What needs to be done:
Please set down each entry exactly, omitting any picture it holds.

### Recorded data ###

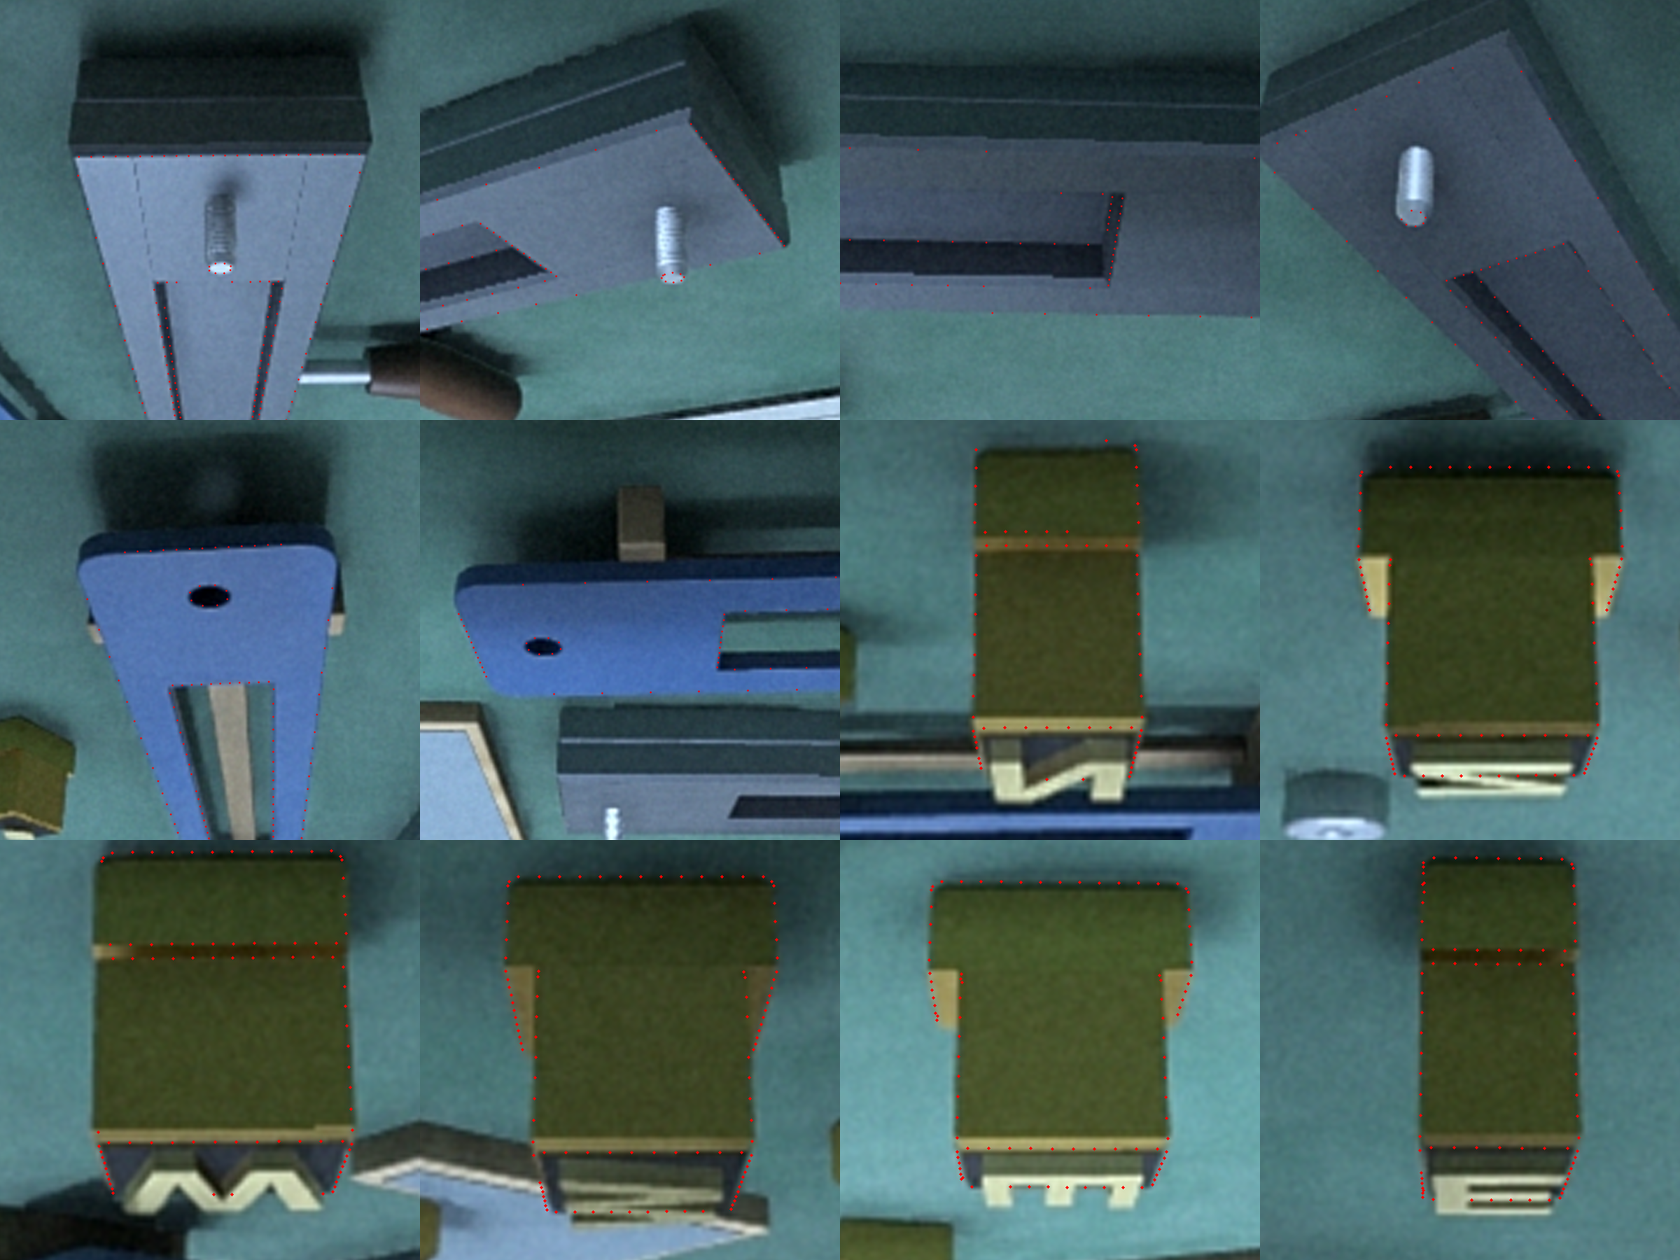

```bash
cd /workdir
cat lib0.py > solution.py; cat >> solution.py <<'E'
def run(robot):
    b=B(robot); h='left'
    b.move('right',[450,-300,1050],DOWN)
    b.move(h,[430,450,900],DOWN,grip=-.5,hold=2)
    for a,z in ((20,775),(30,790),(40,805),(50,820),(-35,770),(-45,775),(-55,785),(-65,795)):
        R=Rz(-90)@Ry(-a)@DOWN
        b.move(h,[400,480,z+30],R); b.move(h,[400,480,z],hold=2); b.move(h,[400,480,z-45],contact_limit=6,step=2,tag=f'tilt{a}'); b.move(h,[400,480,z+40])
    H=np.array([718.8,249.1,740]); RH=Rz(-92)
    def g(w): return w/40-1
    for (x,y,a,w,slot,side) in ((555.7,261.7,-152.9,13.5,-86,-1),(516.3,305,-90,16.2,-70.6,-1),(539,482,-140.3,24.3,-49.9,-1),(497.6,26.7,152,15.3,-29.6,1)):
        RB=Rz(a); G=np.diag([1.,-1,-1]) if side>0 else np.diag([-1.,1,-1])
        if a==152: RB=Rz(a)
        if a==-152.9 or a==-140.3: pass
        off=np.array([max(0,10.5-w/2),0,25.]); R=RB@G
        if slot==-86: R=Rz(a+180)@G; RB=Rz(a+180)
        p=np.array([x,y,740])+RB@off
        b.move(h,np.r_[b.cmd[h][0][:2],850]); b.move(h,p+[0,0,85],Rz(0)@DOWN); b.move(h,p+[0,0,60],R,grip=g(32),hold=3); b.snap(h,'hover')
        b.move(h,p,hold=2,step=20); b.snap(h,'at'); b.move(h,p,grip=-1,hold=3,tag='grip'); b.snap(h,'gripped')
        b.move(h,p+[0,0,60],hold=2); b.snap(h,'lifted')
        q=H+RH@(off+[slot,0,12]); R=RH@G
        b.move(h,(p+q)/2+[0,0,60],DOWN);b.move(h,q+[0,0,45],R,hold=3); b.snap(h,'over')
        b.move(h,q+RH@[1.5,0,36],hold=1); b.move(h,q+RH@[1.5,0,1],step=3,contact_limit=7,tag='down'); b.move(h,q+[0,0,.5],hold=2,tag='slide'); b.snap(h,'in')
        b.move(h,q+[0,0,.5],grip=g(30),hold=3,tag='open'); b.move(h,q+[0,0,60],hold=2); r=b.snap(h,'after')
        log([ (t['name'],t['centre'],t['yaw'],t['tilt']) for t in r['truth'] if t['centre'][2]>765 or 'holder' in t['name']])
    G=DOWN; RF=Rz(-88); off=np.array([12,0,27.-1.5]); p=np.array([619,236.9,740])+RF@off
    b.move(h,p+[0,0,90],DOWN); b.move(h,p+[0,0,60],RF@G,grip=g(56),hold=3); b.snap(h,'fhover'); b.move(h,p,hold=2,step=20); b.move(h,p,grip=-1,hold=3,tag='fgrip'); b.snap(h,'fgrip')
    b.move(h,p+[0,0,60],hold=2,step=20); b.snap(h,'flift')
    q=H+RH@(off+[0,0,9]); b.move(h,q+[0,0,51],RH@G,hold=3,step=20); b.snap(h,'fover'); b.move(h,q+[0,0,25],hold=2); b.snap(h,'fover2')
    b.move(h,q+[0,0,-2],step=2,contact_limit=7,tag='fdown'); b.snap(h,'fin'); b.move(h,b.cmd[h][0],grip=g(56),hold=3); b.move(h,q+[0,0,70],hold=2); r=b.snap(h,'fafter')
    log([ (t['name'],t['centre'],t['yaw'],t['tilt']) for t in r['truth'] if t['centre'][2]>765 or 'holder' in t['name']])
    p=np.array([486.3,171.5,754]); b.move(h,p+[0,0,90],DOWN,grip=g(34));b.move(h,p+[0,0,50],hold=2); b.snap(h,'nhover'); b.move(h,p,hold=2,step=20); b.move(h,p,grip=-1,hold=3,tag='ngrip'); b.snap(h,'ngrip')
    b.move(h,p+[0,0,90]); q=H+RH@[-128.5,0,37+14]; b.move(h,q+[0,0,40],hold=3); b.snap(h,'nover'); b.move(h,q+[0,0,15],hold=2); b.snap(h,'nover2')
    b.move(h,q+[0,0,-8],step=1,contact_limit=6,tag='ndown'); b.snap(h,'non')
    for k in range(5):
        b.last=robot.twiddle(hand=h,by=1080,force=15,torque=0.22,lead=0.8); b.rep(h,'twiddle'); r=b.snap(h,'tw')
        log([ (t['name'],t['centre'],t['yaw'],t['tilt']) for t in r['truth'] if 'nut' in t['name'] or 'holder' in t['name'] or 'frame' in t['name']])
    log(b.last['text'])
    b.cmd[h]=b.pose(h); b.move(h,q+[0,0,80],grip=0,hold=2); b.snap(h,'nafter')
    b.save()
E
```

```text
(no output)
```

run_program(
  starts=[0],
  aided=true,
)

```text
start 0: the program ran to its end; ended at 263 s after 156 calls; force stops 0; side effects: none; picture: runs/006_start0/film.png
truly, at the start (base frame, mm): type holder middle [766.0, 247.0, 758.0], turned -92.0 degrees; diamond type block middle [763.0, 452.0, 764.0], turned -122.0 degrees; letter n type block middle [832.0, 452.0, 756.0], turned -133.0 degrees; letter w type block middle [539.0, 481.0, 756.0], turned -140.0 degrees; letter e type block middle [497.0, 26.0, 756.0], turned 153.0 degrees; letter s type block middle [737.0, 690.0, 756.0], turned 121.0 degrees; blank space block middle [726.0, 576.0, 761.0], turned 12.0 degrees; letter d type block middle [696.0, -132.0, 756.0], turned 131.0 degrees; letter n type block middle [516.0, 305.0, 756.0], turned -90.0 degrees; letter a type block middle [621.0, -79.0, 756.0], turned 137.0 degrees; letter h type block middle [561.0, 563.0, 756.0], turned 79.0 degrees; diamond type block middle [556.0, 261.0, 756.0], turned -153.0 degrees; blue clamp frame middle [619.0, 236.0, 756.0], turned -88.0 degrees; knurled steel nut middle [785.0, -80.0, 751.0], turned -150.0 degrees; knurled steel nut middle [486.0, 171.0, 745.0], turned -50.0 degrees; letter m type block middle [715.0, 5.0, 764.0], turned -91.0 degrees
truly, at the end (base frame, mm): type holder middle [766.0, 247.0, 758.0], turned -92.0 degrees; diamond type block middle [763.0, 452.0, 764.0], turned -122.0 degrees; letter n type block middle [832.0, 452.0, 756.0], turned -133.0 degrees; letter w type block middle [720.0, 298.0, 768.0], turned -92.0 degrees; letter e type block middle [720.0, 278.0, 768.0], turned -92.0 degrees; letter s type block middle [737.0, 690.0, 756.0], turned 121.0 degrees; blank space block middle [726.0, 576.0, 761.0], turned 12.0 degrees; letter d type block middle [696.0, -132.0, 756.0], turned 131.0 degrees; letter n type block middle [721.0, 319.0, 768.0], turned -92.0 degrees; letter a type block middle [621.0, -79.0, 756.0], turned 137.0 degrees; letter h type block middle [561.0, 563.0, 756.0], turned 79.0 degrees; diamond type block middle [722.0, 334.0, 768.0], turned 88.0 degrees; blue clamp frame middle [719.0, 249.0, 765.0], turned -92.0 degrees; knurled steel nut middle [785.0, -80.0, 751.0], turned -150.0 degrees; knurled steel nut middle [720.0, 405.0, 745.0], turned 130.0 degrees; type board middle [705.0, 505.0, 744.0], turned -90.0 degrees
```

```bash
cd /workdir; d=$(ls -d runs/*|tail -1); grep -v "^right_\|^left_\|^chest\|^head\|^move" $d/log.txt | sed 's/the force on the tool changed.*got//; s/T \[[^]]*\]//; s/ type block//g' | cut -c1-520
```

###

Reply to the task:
```bash
cd /workdir
cat lib0.py > solution.py; cat >> solution.py <<'E'
def run(robot):
    b=B(robot); h='left'
    b.move('right',[450,-300,1050],DOWN)
    b.move(h,[430,450,900],DOWN,grip=-.5,hold=2)
    for a,z in ((20,775),(30,790),(40,805),(50,820),(-35,770),(-45,775),(-55,785),(-65,795)):
        R=Rz(-90)@Ry(-a)@DOWN
        b.move(h,[400,480,z+30],R); b.move(h,[400,480,z],hold=2); b.move(h,[400,480,z-45],contact_limit=6,step=2,tag=f'tilt{a}'); b.move(h,[400,480,z+40])
    H=np.array([718.8,249.1,740]); RH=Rz(-92)
    def g(w): return w/40-1
    for (x,y,a,w,slot,side) in ((555.7,261.7,-152.9,13.5,-86,-1),(516.3,305,-90,16.2,-70.6,-1),(539,482,-140.3,24.3,-49.9,-1),(497.6,26.7,152,15.3,-29.6,1)):
        RB=Rz(a); G=np.diag([1.,-1,-1]) if side>0 else np.diag([-1.,1,-1])
        if a==152: RB=Rz(a)
        if a==-152.9 or a==-140.3: pass
        off=np.array([max(0,10.5-w/2),0,25.]); R=RB@G
        if slot==-86: R=Rz(a+180)@G; RB=Rz(a+180)
        p=np.array([x,y,740])+RB@off
        b.move(h,np.r_[b.cmd[h][0][:2],850]); b.move(h,p+[0,0,85],Rz(0)@DOWN); b.move(h,p+[0,0,60],R,grip=g(32),hold=3); b.snap(h,'hover')
        b.move(h,p,hold=2,step=20); b.snap(h,'at'); b.move(h,p,grip=-1,hold=3,tag='grip'); b.snap(h,'gripped')
        b.move(h,p+[0,0,60],hold=2); b.snap(h,'lifted')
        q=H+RH@(off+[slot,0,12]); R=RH@G
        b.move(h,(p+q)/2+[0,0,60],DOWN);b.move(h,q+[0,0,45],R,hold=3); b.snap(h,'over')
        b.move(h,q+RH@[1.5,0,36],hold=1); b.move(h,q+RH@[1.5,0,1],step=3,contact_limit=7,tag='down'); b.move(h,q+[0,0,.5],hold=2,tag='slide'); b.snap(h,'in')
        b.move(h,q+[0,0,.5],grip=g(30),hold=3,tag='open'); b.move(h,q+[0,0,60],hold=2); r=b.snap(h,'after')
        log([ (t['name'],t['centre'],t['yaw'],t['tilt']) for t in r['truth'] if t['centre'][2]>765 or 'holder' in t['name']])
    G=DOWN; RF=Rz(-88); off=np.array([12,0,27.-1.5]); p=np.array([619,236.9,740])+RF@off
    b.move(h,p+[0,0,90],DOWN); b.move(h,p+[0,0,60],RF@G,grip=g(56),hold=3); b.snap(h,'fhover'); b.move(h,p,hold=2,step=20); b.move(h,p,grip=-1,hold=3,tag='fgrip'); b.snap(h,'fgrip')
    b.move(h,p+[0,0,60],hold=2,step=20); b.snap(h,'flift')
    q=H+RH@(off+[0,0,9]); b.move(h,q+[0,0,51],RH@G,hold=3,step=20); b.snap(h,'fover'); b.move(h,q+[0,0,25],hold=2); b.snap(h,'fover2')
    b.move(h,q+[0,0,-2],step=2,contact_limit=7,tag='fdown'); b.snap(h,'fin'); b.move(h,b.cmd[h][0],grip=g(56),hold=3); b.move(h,q+[0,0,70],hold=2); r=b.snap(h,'fafter')
    log([ (t['name'],t['centre'],t['yaw'],t['tilt']) for t in r['truth'] if t['centre'][2]>765 or 'holder' in t['name']])
    p=np.array([486.3,171.5,754]); b.move(h,p+[0,0,90],DOWN,grip=g(34));b.move(h,p+[0,0,50],hold=2); b.snap(h,'nhover'); b.move(h,p,hold=2,step=20); b.move(h,p,grip=-1,hold=3,tag='ngrip'); b.snap(h,'ngrip')
    b.move(h,p+[0,0,90]); q=H+RH@[-128.5,0,37+14]; b.move(h,q+[0,0,40],hold=3); b.snap(h,'nover'); b.move(h,q+[0,0,15],hold=2); b.snap(h,'nover2')
    b.move(h,q+[0,0,-8],step=1,contact_limit=6,tag='ndown'); b.snap(h,'non')
    for k in range(5):
        b.last=robot.twiddle(hand=h,by=1080,force=15,torque=0.22,lead=0.8); b.rep(h,'twiddle'); r=b.snap(h,'tw')
        log([ (t['name'],t['centre'],t['yaw'],t['tilt']) for t in r['truth'] if 'nut' in t['name'] or 'holder' in t['name'] or 'frame' in t['name']])
    log(b.last['text'])
    b.cmd[h]=b.pose(h); b.move(h,q+[0,0,80],grip=0,hold=2); b.snap(h,'nafter')
    b.save()
E
```

```text
(no output)
```

run_program(
  starts=[0],
  aided=true,
)

```text
start 0: the program ran to its end; ended at 263 s after 156 calls; force stops 0; side effects: none; picture: runs/006_start0/film.png
truly, at the start (base frame, mm): type holder middle [766.0, 247.0, 758.0], turned -92.0 degrees; diamond type block middle [763.0, 452.0, 764.0], turned -122.0 degrees; letter n type block middle [832.0, 452.0, 756.0], turned -133.0 degrees; letter w type block middle [539.0, 481.0, 756.0], turned -140.0 degrees; letter e type block middle [497.0, 26.0, 756.0], turned 153.0 degrees; letter s type block middle [737.0, 690.0, 756.0], turned 121.0 degrees; blank space block middle [726.0, 576.0, 761.0], turned 12.0 degrees; letter d type block middle [696.0, -132.0, 756.0], turned 131.0 degrees; letter n type block middle [516.0, 305.0, 756.0], turned -90.0 degrees; letter a type block middle [621.0, -79.0, 756.0], turned 137.0 degrees; letter h type block middle [561.0, 563.0, 756.0], turned 79.0 degrees; diamond type block middle [556.0, 261.0, 756.0], turned -153.0 degrees; blue clamp frame middle [619.0, 236.0, 756.0], turned -88.0 degrees; knurled steel nut middle [785.0, -80.0, 751.0], turned -150.0 degrees; knurled steel nut middle [486.0, 171.0, 745.0], turned -50.0 degrees; letter m type block middle [715.0, 5.0, 764.0], turned -91.0 degrees
truly, at the end (base frame, mm): type holder middle [766.0, 247.0, 758.0], turned -92.0 degrees; diamond type block middle [763.0, 452.0, 764.0], turned -122.0 degrees; letter n type block middle [832.0, 452.0, 756.0], turned -133.0 degrees; letter w type block middle [720.0, 298.0, 768.0], turned -92.0 degrees; letter e type block middle [720.0, 278.0, 768.0], turned -92.0 degrees; letter s type block middle [737.0, 690.0, 756.0], turned 121.0 degrees; blank space block middle [726.0, 576.0, 761.0], turned 12.0 degrees; letter d type block middle [696.0, -132.0, 756.0], turned 131.0 degrees; letter n type block middle [721.0, 319.0, 768.0], turned -92.0 degrees; letter a type block middle [621.0, -79.0, 756.0], turned 137.0 degrees; letter h type block middle [561.0, 563.0, 756.0], turned 79.0 degrees; diamond type block middle [722.0, 334.0, 768.0], turned 88.0 degrees; blue clamp frame middle [719.0, 249.0, 765.0], turned -92.0 degrees; knurled steel nut middle [785.0, -80.0, 751.0], turned -150.0 degrees; knurled steel nut middle [720.0, 405.0, 745.0], turned 130.0 degrees; type board middle [705.0, 505.0, 744.0], turned -90.0 degrees
```

```bash
cd /workdir; d=$(ls -d runs/*|tail -1); grep -v "^right_\|^left_\|^chest\|^head\|^move" $d/log.txt | sed 's/the force on the tool changed.*got//; s/T \[[^]]*\]//; s/ type block//g' | cut -c1-520
```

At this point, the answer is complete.